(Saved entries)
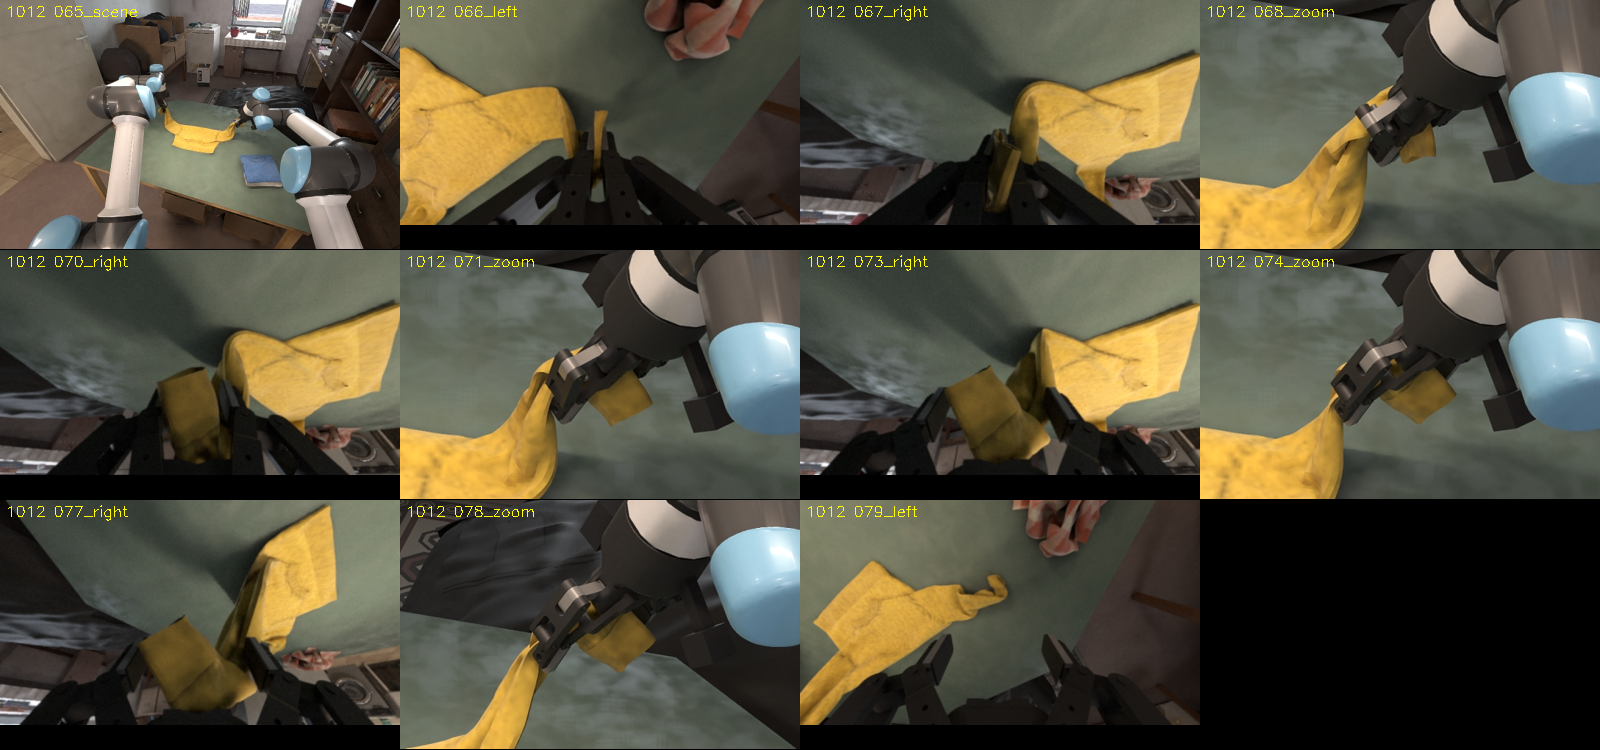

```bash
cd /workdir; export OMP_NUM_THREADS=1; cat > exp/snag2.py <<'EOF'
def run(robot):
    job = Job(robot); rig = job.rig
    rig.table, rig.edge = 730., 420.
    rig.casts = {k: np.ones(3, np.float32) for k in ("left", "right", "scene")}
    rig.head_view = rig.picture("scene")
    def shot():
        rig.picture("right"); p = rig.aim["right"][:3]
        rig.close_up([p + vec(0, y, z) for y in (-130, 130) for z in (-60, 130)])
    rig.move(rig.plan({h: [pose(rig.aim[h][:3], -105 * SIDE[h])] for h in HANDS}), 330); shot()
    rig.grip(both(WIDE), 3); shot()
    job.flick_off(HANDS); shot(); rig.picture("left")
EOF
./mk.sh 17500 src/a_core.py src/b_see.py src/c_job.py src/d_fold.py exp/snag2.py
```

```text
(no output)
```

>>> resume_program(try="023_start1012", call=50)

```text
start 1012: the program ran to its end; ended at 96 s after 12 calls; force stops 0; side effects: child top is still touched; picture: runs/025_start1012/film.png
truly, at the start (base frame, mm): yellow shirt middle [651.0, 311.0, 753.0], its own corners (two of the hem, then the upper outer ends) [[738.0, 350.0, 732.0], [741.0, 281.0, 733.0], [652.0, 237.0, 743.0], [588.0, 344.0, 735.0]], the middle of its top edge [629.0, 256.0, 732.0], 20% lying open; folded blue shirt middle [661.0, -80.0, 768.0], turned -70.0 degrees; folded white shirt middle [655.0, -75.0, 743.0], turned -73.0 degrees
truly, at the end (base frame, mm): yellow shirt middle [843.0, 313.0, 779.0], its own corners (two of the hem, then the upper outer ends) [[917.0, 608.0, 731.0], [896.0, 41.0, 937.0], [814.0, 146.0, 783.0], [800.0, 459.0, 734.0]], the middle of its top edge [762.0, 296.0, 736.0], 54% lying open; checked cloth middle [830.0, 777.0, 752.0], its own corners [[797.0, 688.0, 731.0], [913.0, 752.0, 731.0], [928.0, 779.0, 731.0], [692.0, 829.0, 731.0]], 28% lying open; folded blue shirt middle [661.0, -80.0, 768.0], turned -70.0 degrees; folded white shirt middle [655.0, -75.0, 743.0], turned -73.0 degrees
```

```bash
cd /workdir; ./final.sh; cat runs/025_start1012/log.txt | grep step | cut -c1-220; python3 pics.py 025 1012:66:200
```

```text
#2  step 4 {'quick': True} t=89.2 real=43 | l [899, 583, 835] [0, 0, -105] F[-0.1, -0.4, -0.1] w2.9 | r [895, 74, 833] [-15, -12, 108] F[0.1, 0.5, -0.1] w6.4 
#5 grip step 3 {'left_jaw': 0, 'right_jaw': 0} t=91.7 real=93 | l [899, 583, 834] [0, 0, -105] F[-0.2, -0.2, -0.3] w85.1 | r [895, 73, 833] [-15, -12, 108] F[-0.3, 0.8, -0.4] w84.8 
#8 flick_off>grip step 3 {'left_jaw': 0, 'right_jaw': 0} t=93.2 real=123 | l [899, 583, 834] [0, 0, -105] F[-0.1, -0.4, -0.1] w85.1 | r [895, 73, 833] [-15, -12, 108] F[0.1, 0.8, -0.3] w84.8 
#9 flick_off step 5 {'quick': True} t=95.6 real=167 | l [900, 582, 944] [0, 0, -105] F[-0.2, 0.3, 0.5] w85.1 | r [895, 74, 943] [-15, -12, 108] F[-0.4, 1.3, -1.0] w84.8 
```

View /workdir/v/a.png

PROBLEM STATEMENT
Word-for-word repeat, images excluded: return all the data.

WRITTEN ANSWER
```bash
cd /workdir; export OMP_NUM_THREADS=1; cat > exp/snag2.py <<'EOF'
def run(robot):
    job = Job(robot); rig = job.rig
    rig.table, rig.edge = 730., 420.
    rig.casts = {k: np.ones(3, np.float32) for k in ("left", "right", "scene")}
    rig.head_view = rig.picture("scene")
    def shot():
        rig.picture("right"); p = rig.aim["right"][:3]
        rig.close_up([p + vec(0, y, z) for y in (-130, 130) for z in (-60, 130)])
    rig.move(rig.plan({h: [pose(rig.aim[h][:3], -105 * SIDE[h])] for h in HANDS}), 330); shot()
    rig.grip(both(WIDE), 3); shot()
    job.flick_off(HANDS); shot(); rig.picture("left")
EOF
./mk.sh 17500 src/a_core.py src/b_see.py src/c_job.py src/d_fold.py exp/snag2.py
```

```text
(no output)
```

>>> resume_program(try="023_start1012", call=50)

```text
start 1012: the program ran to its end; ended at 96 s after 12 calls; force stops 0; side effects: child top is still touched; picture: runs/025_start1012/film.png
truly, at the start (base frame, mm): yellow shirt middle [651.0, 311.0, 753.0], its own corners (two of the hem, then the upper outer ends) [[738.0, 350.0, 732.0], [741.0, 281.0, 733.0], [652.0, 237.0, 743.0], [588.0, 344.0, 735.0]], the middle of its top edge [629.0, 256.0, 732.0], 20% lying open; folded blue shirt middle [661.0, -80.0, 768.0], turned -70.0 degrees; folded white shirt middle [655.0, -75.0, 743.0], turned -73.0 degrees
truly, at the end (base frame, mm): yellow shirt middle [843.0, 313.0, 779.0], its own corners (two of the hem, then the upper outer ends) [[917.0, 608.0, 731.0], [896.0, 41.0, 937.0], [814.0, 146.0, 783.0], [800.0, 459.0, 734.0]], the middle of its top edge [762.0, 296.0, 736.0], 54% lying open; checked cloth middle [830.0, 777.0, 752.0], its own corners [[797.0, 688.0, 731.0], [913.0, 752.0, 731.0], [928.0, 779.0, 731.0], [692.0, 829.0, 731.0]], 28% lying open; folded blue shirt middle [661.0, -80.0, 768.0], turned -70.0 degrees; folded white shirt middle [655.0, -75.0, 743.0], turned -73.0 degrees
```

```bash
cd /workdir; ./final.sh; cat runs/025_start1012/log.txt | grep step | cut -c1-220; python3 pics.py 025 1012:66:200
```

```text
#2  step 4 {'quick': True} t=89.2 real=43 | l [899, 583, 835] [0, 0, -105] F[-0.1, -0.4, -0.1] w2.9 | r [895, 74, 833] [-15, -12, 108] F[0.1, 0.5, -0.1] w6.4 
#5 grip step 3 {'left_jaw': 0, 'right_jaw': 0} t=91.7 real=93 | l [899, 583, 834] [0, 0, -105] F[-0.2, -0.2, -0.3] w85.1 | r [895, 73, 833] [-15, -12, 108] F[-0.3, 0.8, -0.4] w84.8 
#8 flick_off>grip step 3 {'left_jaw': 0, 'right_jaw': 0} t=93.2 real=123 | l [899, 583, 834] [0, 0, -105] F[-0.1, -0.4, -0.1] w85.1 | r [895, 73, 833] [-15, -12, 108] F[0.1, 0.8, -0.3] w84.8 
#9 flick_off step 5 {'quick': True} t=95.6 real=167 | l [900, 582, 944] [0, 0, -105] F[-0.2, 0.3, 0.5] w85.1 | r [895, 74, 943] [-15, -12, 108] F[-0.4, 1.3, -1.0] w84.8 
```

View /workdir/v/a.png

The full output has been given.